On cost, keep two separate meters in your head at once. There's GitHub Actions minutes, what you pay for GitHub-hosted runners, and there's Claude API and token cost. They are two different bills. The levers the docs give you are the same ones we've been discussing all episode: use specific at-claude commands instead of broad open-ended ones, cap iterations with max-turns, cap wall-clock time with timeout-minutes, and use concurrency controls to kill redundant runs before they pile up.
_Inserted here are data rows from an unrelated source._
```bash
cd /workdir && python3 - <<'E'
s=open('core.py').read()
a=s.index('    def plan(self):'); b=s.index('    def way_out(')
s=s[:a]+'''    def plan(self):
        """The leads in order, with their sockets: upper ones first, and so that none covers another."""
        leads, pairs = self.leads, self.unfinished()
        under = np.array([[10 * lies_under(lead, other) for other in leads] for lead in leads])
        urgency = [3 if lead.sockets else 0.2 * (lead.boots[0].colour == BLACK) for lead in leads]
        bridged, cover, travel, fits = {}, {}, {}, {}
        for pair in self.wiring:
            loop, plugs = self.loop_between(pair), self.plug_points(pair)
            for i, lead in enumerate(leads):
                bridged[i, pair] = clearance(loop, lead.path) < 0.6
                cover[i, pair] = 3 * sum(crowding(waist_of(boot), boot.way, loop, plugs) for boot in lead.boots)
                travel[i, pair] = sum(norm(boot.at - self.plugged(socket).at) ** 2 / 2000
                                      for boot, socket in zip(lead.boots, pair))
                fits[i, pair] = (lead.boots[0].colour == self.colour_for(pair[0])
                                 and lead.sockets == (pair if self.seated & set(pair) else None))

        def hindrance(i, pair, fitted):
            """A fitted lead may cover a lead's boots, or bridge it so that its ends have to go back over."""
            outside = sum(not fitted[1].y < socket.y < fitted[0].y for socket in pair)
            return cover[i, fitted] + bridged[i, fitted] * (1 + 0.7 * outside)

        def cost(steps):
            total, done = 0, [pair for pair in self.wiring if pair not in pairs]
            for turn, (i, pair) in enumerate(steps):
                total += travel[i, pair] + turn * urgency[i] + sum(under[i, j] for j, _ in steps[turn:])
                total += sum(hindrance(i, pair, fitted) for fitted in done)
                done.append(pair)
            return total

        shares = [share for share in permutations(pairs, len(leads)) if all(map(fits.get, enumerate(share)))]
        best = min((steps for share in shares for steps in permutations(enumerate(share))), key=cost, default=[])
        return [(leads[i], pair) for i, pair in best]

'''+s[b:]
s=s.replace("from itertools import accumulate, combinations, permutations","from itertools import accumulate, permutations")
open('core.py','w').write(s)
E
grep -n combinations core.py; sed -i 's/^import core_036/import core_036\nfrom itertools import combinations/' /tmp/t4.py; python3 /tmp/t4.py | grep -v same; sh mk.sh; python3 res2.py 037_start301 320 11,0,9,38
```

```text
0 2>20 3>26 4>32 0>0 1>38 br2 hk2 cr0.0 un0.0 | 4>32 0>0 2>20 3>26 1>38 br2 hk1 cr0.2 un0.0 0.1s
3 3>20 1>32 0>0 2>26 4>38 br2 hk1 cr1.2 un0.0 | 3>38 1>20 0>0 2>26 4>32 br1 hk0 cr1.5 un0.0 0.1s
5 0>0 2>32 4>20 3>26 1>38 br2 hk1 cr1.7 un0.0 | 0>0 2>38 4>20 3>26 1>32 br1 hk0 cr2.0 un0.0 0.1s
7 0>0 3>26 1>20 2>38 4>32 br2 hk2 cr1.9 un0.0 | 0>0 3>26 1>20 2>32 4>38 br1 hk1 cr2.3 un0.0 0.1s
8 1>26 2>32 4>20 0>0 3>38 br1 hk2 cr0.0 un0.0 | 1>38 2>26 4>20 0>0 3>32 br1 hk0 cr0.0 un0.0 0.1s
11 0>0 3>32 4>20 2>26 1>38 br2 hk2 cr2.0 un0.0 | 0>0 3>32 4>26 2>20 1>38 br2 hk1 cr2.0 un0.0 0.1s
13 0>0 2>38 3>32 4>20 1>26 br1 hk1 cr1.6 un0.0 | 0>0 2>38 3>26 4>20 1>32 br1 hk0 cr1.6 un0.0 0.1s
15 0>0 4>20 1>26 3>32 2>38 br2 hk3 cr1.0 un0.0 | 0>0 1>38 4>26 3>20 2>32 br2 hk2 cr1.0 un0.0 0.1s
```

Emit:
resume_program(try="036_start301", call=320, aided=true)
And one last practical note on versions before we wrap. Pin anthropics slash claude-code-action at v1, actions slash checkout at v4, actions slash create-github-app-token at v2, aws-actions slash configure-aws-credentials at v4, actions slash setup-node at v4, and actions slash cache at v4. For third-party actions especially, the hardened practice is to pin to a full commit SHA rather than a moving tag, so a compromised tag can't silently ship you new code inside your own pipeline. That's your GitHub Actions foundation. Every primitive we covered today, the triggers, the permissions block, the OIDC handshake, the concurrency group, the timeout, is standing in for a decision a human would otherwise make live, in the moment. Declare them well, and the pipeline really does run itself.